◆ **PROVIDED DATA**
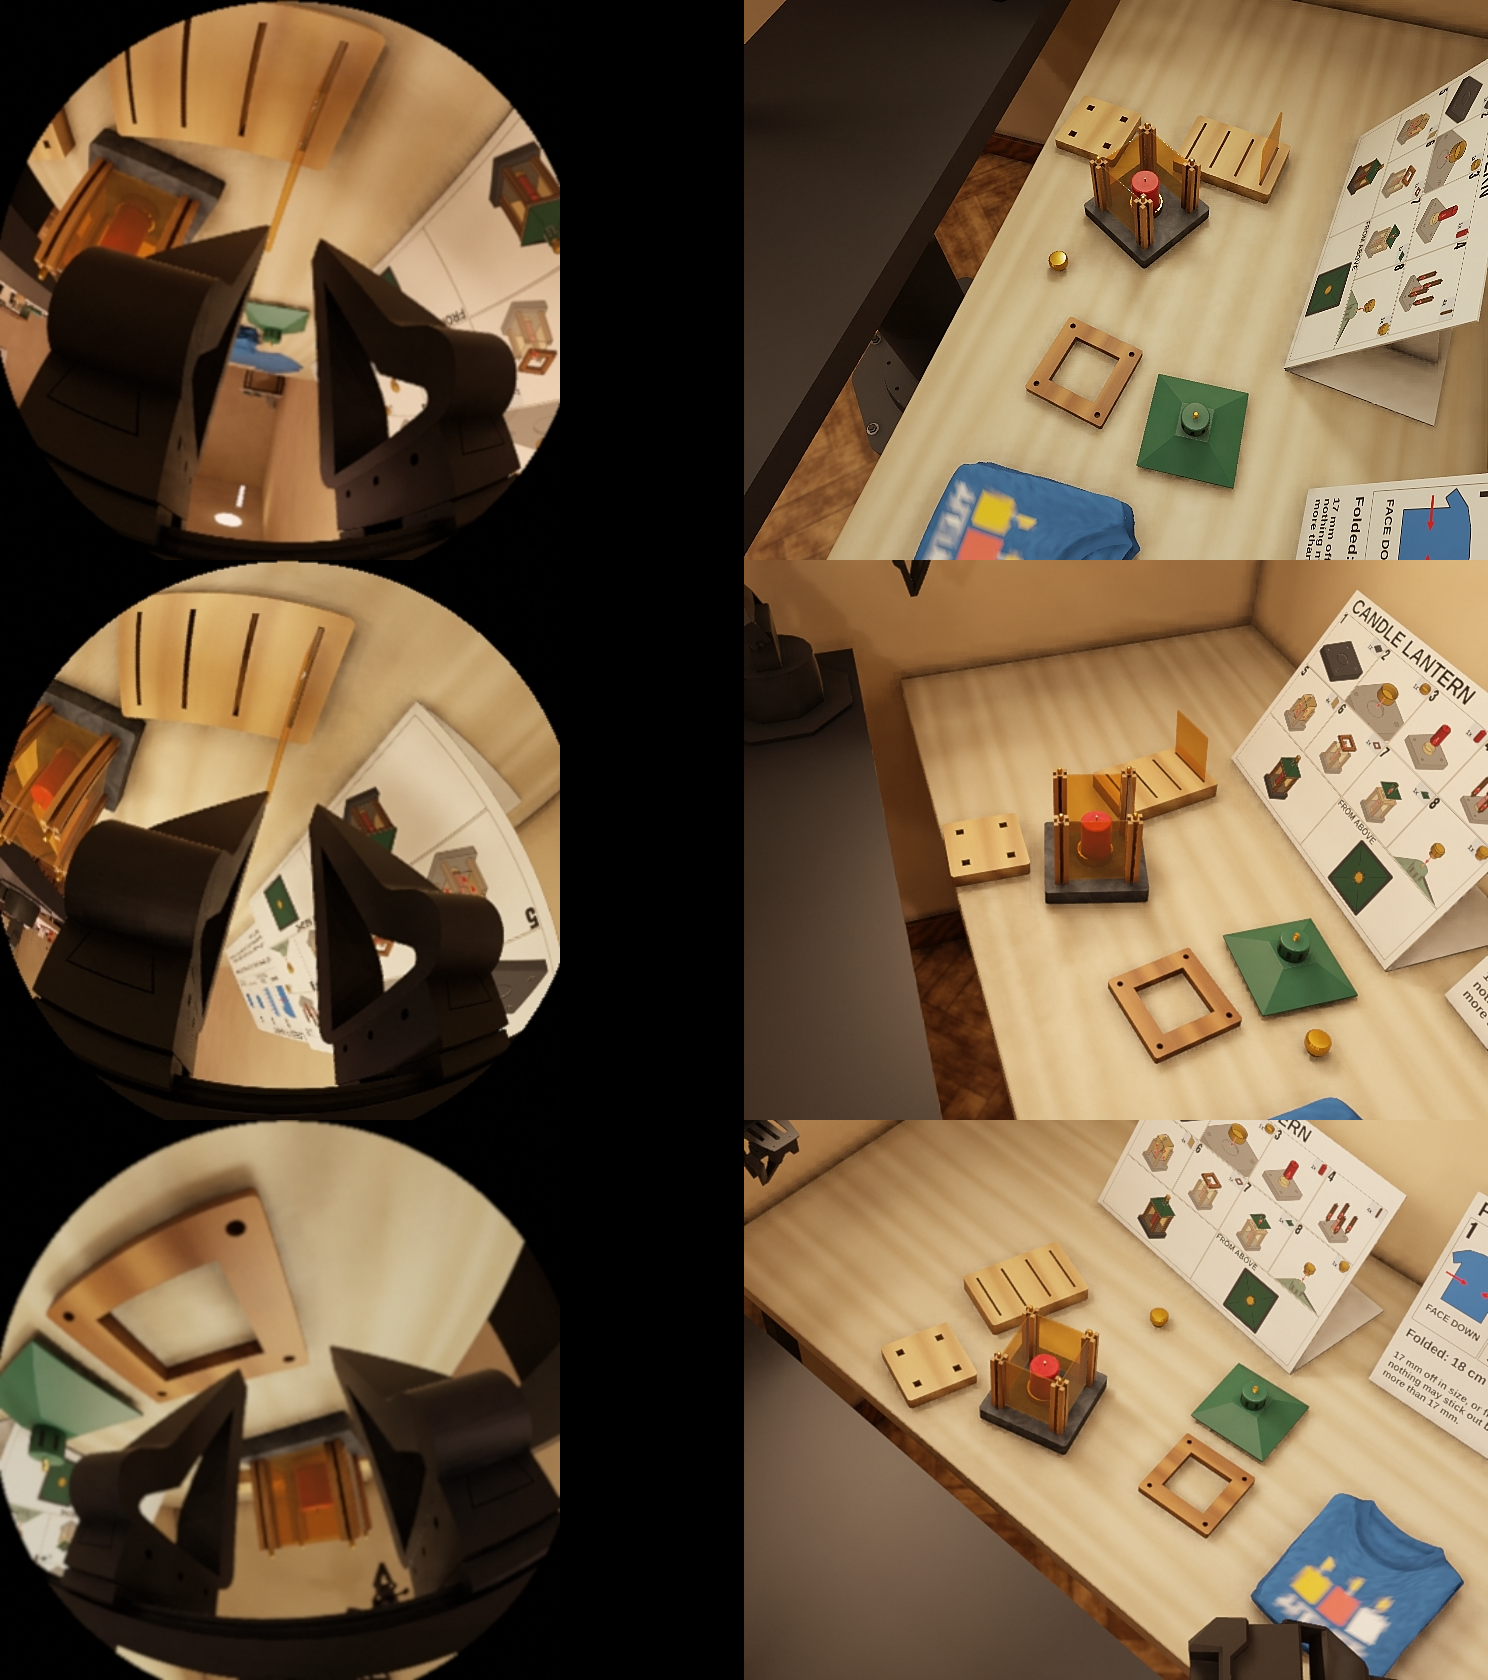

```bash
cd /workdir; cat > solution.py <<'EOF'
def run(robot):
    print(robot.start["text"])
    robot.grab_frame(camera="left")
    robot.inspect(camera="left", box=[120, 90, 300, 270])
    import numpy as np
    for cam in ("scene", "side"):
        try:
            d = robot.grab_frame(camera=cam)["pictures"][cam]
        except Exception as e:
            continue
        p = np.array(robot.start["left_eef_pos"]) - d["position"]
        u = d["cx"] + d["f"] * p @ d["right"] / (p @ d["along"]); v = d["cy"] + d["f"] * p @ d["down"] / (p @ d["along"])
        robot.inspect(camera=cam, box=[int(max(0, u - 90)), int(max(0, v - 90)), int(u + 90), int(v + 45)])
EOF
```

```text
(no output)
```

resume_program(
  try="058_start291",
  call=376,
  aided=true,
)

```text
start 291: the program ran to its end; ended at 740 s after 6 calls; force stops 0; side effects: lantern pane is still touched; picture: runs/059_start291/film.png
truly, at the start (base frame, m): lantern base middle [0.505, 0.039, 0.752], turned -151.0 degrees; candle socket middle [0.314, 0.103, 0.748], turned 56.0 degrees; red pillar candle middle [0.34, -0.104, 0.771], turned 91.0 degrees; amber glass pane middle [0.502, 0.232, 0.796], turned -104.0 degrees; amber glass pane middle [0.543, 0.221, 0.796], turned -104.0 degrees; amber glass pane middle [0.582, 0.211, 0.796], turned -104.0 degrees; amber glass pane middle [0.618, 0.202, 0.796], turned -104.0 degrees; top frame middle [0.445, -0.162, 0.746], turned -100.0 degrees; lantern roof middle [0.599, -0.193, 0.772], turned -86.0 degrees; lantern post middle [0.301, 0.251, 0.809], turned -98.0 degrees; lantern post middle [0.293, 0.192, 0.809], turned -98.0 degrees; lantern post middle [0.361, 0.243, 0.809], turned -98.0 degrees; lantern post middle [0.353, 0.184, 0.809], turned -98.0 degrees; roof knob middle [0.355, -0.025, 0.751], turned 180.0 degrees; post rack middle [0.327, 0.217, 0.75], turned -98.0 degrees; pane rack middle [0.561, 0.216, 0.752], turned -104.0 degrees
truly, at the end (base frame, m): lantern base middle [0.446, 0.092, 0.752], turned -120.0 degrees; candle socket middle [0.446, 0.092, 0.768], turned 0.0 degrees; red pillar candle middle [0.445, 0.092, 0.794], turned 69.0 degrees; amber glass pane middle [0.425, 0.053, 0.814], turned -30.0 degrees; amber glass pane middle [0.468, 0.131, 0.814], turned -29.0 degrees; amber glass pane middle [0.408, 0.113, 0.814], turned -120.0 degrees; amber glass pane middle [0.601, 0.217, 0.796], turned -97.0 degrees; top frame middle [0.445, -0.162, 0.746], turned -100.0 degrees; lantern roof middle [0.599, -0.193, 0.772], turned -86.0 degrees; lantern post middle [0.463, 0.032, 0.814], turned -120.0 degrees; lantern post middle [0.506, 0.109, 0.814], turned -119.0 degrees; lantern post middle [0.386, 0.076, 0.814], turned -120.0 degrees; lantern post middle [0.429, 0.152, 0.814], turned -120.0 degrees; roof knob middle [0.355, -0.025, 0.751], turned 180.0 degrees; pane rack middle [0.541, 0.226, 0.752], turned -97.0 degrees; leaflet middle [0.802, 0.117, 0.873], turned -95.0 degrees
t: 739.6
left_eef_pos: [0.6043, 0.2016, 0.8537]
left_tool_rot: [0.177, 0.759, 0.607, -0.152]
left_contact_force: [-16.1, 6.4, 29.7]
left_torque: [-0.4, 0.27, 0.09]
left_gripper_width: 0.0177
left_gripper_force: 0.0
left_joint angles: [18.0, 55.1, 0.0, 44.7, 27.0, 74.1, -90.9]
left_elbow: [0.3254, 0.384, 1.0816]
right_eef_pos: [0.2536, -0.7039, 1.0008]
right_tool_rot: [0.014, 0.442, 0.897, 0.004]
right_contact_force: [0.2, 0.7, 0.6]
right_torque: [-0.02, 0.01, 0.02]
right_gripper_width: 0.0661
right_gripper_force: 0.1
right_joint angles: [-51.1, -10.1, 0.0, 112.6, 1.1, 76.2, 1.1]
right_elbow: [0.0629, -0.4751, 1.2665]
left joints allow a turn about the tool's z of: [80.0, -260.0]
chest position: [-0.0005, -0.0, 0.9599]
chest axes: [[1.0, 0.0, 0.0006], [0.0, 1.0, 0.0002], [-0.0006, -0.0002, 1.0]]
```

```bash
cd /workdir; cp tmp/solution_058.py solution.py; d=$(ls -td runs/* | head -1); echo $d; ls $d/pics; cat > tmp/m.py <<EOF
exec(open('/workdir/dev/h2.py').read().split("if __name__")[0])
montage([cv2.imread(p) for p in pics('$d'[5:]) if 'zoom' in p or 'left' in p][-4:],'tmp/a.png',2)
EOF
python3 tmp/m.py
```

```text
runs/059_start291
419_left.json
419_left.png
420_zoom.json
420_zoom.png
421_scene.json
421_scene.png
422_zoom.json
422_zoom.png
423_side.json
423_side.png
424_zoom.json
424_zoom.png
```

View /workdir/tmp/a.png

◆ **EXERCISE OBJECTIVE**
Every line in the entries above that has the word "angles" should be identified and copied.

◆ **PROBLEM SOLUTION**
left_joint angles: [18.0, 55.1, 0.0, 44.7, 27.0, 74.1, -90.9]
right_joint angles: [-51.1, -10.1, 0.0, 112.6, 1.1, 76.2, 1.1]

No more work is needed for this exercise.